Gegen Schweden hat nicht nur die Türkei, sondern auch das Nato-Mitglied Ungarn Bedenken angemeldet. Budapest will frühestens im Herbst über den schwedischen Beitrittsantrag entscheiden. Allerdings gehen Nato-Diplomaten davon aus, dass Ungarn seinen Widerstand aufgeben wird, wenn die Türkei überzeugt werden kann. Deshalb konzentrieren sich die Bemühungen westlicher Staaten auf die Erdogan-Regierung. Bundeskanzler Olaf Scholz telefonierte am Mittwoch mit dem türkischen Staatschef, um den „baldigen Abschluss des Beitritts Schwedens zum Bündnis“ zu erörtern, wie die Bundesregierung mitteilte. Erdogan bekräftigte nach türkischen Regierungsangaben in dem Telefonat, es sei für die Türkei inakzeptabel, wenn die PKK in Schweden weiterhin Kundgebungen organisieren, Kämpfer anwerben und Geld sammeln könne.
Türkei fordert eine Gegenleistung für Zustimmung
US-Sicherheitsberater Jake Sullivan erinnerte die türkische Regierung in einem Gespräch mit Erdogans außenpolitischem Chefberater Akif Cagatay Kilic daran, dass die westliche Führungsmacht USA die Schweden so schnell wie möglich in der Nato haben will.
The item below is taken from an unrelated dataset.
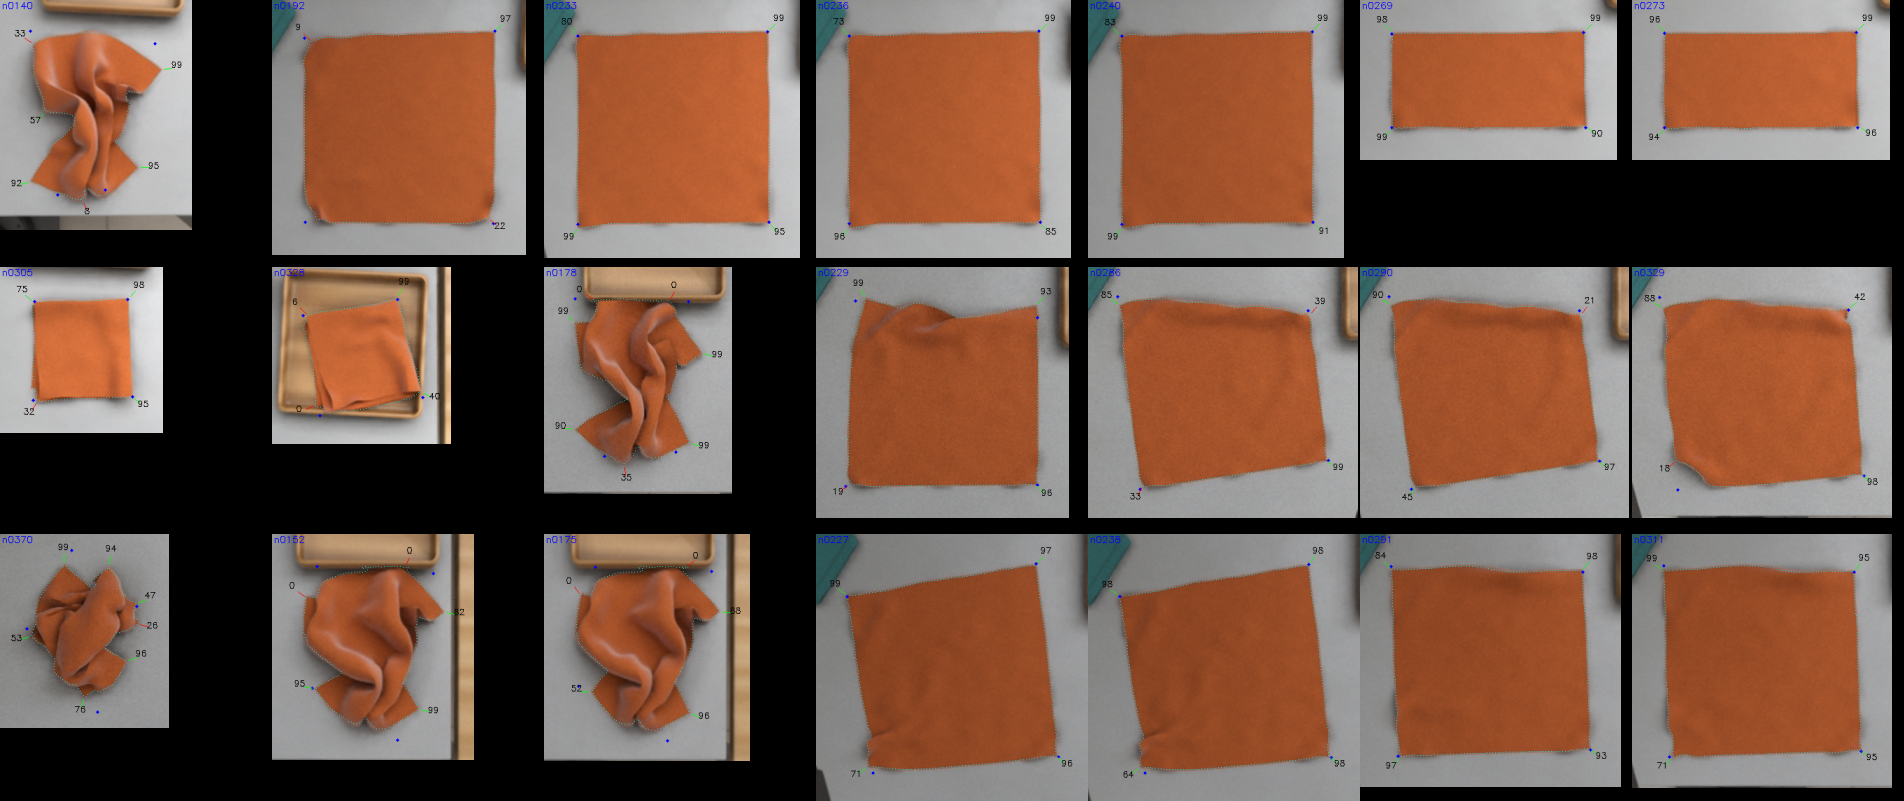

Ankara fordert als Gegenleistung für grünes Licht für Schweden die Lieferung amerikanischer Kampfflugzeuge an die Türkei. Im US-Kongress, der darüber entscheiden muss, gibt es Widerstand gegen das Geschäft.
Die Außenminister, Geheimdienstchefs und Sicherheitsberater aus der Türkei, Schweden und Finnland wollen bei einem Treffen am kommenden Donnerstag – fünf Tage vor dem Nato-Gipfel – einen neuen Versuch unternehmen, eine Lösung zu finden. Die drei Länder hatten beim Nato-Gipfel des vergangenen Jahres ein Memorandum unterzeichnet, das Schweden und Finnland auf ein entschiedenes Vorgehen gegen die PKK und die Türkei zur Zustimmung zu ihren Aufnahmeanträgen verpflichtete. Die schwedische Regierung argumentiert, sie habe wie Finnland alle Forderungen der Türkei erfüllt.
Die Nachrichtenagentur Reuters zitierte einen ungenannten westlichen Regierungsvertreter mit den Worten, eine türkische Zustimmung zu Schweden noch vor dem Gipfel sei unsicher. Möglicherweise will Erdogan den Streit im persönlichen Gespräch mit US-Präsident Joe Biden beilegen, doch Biden vermeidet direkte Kontakte mit Erdogan, den er als Autokraten bezeichnet hat.